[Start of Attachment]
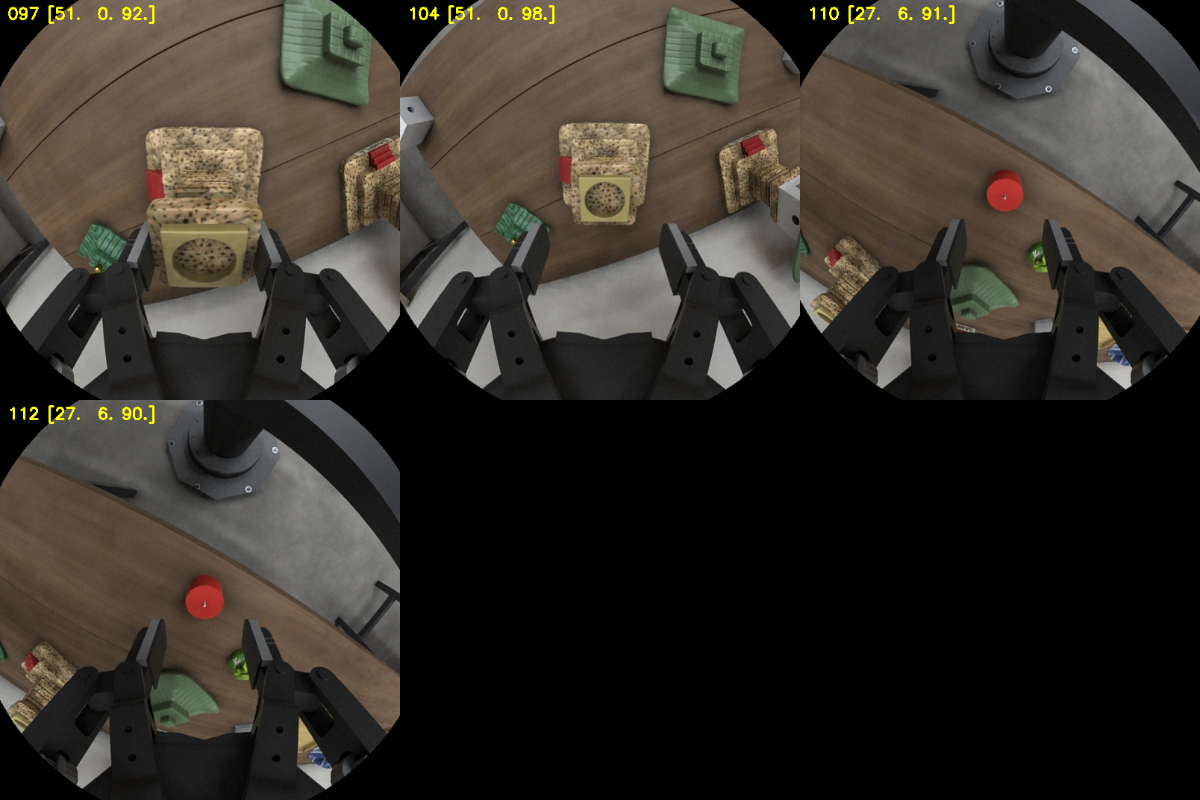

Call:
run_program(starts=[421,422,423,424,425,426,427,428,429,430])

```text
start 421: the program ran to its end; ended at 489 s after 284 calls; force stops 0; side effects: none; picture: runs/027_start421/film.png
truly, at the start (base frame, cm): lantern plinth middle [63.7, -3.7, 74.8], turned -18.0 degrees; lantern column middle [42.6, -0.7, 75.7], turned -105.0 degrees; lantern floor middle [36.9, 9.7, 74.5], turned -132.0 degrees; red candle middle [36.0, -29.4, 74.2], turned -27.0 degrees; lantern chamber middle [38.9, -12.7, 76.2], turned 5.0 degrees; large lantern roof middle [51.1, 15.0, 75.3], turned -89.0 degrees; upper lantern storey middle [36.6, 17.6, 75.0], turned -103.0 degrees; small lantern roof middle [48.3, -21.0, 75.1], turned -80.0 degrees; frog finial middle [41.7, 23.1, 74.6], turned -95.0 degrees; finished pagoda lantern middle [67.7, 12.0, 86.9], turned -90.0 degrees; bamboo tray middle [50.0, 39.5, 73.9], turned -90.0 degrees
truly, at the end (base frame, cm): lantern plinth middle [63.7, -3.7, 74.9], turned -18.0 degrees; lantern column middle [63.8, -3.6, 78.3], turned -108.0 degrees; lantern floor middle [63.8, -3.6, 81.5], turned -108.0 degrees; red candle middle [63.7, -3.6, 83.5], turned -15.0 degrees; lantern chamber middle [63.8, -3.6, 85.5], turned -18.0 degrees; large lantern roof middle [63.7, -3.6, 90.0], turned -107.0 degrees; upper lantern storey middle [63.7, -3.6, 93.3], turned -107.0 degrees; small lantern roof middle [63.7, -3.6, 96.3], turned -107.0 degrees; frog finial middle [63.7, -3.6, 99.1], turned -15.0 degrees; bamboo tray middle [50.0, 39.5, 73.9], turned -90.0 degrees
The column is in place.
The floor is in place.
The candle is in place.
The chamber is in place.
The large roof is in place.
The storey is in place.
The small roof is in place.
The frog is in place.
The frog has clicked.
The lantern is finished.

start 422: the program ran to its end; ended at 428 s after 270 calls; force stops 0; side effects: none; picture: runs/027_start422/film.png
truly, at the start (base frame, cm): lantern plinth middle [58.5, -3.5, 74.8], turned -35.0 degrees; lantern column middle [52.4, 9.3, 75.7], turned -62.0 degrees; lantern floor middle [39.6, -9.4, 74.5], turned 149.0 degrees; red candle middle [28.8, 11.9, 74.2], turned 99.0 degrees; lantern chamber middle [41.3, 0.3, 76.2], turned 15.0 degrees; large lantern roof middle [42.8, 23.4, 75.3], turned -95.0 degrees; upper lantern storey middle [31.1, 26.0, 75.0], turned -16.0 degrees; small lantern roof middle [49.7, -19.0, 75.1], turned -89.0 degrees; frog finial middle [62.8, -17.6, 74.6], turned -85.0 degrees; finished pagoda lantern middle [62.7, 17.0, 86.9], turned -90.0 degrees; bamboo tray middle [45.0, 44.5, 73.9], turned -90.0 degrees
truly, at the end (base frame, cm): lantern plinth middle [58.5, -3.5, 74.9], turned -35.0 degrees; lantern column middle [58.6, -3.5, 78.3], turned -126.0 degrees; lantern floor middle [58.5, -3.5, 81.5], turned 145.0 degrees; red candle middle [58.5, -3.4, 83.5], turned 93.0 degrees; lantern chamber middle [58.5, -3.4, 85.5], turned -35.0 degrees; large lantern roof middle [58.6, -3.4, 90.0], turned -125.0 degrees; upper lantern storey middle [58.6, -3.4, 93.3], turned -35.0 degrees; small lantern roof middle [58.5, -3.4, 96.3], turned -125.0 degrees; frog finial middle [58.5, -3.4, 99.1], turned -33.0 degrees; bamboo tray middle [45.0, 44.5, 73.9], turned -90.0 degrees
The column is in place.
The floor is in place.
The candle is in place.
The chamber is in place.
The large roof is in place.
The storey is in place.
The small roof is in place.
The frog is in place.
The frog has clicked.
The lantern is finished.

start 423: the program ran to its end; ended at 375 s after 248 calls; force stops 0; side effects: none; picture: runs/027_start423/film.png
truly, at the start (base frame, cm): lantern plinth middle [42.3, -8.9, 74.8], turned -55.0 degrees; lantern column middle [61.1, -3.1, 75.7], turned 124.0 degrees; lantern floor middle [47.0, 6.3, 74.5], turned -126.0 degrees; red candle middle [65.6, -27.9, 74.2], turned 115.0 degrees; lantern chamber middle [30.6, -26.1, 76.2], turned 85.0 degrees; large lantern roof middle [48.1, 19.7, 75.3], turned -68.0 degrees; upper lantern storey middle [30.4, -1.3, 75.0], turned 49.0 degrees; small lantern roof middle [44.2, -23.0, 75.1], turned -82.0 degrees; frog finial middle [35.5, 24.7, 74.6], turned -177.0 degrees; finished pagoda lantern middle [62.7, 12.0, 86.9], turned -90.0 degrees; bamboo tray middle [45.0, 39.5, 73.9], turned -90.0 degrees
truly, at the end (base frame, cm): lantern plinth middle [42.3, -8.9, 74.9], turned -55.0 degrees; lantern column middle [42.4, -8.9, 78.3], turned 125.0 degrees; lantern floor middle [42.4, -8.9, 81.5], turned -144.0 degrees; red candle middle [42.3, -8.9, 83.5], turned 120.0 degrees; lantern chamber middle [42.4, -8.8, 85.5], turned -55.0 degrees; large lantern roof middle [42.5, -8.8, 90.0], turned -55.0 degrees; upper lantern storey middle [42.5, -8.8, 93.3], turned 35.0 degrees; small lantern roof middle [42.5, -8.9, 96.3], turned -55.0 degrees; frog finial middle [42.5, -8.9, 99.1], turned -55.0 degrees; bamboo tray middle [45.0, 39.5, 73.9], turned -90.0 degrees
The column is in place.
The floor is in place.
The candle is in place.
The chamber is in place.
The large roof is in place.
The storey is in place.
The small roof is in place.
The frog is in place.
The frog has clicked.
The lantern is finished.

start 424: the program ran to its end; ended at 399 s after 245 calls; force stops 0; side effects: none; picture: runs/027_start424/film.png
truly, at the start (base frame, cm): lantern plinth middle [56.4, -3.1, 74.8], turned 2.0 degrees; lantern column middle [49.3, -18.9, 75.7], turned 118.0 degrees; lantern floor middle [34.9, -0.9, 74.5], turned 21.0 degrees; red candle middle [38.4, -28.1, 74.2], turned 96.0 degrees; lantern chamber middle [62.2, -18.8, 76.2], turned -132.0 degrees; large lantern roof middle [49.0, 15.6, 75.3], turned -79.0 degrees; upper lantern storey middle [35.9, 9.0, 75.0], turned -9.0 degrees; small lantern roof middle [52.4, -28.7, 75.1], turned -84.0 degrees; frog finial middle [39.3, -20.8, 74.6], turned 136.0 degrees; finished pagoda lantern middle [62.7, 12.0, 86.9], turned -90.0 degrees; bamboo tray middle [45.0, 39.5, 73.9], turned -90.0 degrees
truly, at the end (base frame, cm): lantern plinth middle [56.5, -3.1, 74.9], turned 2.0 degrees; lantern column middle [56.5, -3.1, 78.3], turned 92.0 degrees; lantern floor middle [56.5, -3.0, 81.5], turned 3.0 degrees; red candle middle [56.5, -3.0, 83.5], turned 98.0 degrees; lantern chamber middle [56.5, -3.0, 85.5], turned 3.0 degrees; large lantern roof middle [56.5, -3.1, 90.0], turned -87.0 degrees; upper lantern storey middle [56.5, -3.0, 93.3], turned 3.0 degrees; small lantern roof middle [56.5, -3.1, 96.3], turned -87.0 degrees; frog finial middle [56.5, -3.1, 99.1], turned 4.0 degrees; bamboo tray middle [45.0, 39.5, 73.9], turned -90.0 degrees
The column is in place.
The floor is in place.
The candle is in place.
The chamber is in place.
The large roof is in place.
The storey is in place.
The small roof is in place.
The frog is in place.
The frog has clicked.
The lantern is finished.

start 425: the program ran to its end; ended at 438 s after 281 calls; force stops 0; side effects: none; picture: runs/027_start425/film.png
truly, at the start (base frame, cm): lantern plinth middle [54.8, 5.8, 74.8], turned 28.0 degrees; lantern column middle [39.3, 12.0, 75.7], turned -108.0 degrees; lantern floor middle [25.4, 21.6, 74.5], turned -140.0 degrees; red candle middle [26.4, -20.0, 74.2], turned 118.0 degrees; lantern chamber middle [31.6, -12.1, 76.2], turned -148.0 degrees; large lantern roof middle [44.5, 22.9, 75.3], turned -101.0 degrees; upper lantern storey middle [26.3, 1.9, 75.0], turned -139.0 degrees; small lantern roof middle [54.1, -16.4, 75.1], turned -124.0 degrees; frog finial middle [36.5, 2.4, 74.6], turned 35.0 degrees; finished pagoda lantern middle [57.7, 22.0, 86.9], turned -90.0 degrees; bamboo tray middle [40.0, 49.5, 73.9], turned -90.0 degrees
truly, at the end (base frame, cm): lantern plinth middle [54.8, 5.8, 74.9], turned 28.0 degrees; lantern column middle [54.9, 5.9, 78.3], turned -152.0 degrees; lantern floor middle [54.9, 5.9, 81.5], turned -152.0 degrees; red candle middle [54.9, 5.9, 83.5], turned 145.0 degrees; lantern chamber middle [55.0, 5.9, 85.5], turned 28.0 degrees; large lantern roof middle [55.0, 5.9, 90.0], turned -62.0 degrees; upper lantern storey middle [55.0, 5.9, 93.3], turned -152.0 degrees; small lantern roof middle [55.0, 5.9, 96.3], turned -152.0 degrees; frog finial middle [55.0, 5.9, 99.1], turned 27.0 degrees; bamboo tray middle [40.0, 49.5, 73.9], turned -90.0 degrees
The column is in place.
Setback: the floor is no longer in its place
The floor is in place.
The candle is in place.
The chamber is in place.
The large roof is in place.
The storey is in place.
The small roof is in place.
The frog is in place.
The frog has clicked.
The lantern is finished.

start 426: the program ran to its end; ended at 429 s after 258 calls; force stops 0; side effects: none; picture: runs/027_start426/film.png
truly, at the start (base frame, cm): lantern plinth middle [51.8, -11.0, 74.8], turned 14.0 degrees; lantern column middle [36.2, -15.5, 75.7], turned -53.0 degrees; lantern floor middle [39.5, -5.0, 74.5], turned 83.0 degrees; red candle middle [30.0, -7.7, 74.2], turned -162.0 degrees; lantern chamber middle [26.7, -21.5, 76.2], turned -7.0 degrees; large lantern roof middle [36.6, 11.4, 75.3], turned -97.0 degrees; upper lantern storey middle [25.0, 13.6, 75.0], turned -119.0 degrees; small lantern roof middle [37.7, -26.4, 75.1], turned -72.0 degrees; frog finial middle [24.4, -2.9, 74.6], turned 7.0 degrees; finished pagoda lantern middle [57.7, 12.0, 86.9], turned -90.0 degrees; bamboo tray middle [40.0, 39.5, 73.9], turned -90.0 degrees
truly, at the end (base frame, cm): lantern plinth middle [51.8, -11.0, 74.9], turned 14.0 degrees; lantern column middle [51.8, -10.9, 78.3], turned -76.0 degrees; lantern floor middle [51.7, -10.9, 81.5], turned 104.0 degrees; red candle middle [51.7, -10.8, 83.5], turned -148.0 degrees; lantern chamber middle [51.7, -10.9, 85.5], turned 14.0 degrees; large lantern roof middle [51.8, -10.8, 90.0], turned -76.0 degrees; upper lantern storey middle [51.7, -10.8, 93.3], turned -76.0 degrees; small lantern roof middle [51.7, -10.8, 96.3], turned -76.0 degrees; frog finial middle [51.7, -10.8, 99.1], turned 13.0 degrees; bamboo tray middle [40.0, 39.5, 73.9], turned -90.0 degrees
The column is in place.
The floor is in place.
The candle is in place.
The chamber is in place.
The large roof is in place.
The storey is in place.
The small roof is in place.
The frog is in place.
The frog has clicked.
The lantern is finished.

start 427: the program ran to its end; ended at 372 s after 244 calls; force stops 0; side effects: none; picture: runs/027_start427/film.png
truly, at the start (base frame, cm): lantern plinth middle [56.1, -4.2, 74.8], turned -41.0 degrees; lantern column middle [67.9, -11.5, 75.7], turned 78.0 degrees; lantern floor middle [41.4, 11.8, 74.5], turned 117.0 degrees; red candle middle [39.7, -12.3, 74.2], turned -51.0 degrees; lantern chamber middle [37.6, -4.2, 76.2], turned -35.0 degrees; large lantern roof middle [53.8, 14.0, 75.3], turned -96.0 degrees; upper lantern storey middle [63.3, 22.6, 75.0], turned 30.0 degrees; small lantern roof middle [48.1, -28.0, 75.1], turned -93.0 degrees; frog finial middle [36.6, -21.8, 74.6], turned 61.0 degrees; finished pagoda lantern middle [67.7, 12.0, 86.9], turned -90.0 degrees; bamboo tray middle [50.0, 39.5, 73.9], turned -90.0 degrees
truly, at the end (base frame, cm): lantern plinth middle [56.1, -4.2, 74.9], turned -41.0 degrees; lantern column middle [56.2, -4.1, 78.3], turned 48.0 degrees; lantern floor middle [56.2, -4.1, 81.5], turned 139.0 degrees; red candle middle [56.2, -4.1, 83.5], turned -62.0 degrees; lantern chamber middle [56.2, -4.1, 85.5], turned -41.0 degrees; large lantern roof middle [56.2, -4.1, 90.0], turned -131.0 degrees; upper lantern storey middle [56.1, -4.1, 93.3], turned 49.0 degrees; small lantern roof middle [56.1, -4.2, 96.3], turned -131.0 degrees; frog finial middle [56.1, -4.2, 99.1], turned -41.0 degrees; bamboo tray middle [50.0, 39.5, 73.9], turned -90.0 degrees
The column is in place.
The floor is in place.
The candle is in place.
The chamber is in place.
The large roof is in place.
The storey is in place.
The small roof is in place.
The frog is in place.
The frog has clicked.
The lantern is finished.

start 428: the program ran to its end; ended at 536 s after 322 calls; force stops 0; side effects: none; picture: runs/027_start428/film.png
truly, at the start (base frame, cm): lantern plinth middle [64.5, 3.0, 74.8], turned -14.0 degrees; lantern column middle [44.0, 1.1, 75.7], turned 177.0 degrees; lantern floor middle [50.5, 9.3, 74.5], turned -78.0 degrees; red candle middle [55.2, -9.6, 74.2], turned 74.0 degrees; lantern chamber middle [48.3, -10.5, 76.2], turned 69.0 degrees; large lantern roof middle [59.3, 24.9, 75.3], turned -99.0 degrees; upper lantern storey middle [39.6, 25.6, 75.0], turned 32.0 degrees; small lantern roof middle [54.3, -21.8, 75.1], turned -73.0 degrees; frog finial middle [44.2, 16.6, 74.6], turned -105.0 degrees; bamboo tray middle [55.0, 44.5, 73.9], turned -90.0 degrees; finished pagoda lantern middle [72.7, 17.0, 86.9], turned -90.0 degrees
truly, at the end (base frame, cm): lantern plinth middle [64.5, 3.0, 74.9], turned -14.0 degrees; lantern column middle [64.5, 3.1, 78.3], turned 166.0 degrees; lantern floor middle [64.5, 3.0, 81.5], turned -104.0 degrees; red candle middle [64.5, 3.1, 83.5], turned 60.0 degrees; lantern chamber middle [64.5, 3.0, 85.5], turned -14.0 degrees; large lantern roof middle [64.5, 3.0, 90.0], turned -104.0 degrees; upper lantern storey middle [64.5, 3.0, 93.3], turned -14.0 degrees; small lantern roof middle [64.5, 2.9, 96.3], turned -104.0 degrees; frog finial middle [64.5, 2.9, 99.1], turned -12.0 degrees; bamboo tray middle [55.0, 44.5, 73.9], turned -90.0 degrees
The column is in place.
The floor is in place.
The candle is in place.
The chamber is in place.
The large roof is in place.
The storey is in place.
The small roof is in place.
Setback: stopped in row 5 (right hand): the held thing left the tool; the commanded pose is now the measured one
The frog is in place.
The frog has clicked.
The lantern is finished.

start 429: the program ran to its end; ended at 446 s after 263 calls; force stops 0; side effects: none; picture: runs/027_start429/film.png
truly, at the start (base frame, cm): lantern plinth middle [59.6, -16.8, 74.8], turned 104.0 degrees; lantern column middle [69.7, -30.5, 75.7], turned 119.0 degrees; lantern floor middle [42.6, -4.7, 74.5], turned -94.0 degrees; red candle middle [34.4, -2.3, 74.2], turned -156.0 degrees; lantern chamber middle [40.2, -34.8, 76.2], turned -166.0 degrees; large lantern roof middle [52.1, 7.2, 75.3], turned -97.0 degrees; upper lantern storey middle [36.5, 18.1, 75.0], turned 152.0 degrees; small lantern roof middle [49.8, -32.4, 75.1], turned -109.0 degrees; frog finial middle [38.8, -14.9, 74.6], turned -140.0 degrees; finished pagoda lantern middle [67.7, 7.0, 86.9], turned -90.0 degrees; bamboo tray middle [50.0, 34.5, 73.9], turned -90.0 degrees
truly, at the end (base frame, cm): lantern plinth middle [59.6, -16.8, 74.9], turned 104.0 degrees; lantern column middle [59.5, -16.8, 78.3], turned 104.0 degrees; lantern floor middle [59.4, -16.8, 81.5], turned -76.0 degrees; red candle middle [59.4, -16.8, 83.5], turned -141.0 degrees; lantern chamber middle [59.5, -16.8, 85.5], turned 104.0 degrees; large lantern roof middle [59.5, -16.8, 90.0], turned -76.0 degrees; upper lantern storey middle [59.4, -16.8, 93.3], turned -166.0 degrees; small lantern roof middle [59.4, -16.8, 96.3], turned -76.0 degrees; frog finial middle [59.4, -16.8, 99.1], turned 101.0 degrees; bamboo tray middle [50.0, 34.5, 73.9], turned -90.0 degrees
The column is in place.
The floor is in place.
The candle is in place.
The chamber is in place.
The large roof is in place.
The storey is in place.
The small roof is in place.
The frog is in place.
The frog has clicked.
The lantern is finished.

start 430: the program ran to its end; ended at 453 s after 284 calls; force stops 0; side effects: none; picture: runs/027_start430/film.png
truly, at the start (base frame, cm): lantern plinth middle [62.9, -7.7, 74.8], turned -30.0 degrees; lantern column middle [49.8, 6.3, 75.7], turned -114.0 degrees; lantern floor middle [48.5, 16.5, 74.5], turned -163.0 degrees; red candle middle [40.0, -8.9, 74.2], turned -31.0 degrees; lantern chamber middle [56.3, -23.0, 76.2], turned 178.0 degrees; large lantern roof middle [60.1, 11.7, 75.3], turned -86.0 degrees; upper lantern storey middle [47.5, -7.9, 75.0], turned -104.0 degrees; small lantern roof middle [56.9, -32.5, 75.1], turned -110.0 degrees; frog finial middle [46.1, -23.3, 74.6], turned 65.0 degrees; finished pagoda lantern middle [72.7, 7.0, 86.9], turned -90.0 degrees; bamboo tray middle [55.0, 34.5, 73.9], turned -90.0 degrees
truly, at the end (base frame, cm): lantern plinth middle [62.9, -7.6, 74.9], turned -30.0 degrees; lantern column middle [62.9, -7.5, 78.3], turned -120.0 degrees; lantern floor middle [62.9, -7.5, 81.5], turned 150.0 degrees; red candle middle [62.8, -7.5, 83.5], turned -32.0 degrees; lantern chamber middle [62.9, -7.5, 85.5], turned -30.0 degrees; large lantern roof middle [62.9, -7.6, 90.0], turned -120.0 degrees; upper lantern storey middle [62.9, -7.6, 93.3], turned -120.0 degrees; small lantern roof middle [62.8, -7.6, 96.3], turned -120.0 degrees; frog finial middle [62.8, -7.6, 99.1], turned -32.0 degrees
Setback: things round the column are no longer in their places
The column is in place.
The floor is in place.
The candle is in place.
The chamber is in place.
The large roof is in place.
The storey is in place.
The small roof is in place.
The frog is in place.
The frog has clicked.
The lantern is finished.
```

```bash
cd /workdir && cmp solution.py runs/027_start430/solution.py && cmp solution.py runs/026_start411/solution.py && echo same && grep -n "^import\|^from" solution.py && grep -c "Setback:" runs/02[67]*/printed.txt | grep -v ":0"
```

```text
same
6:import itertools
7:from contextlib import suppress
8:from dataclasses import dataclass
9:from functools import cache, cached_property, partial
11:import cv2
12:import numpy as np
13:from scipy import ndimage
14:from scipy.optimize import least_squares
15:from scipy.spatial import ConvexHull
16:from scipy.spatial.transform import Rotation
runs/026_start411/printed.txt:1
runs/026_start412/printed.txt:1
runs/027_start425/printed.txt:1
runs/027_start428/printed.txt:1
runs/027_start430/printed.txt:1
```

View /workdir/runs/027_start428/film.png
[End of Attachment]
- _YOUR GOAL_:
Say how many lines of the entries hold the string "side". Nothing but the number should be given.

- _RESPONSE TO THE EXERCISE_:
10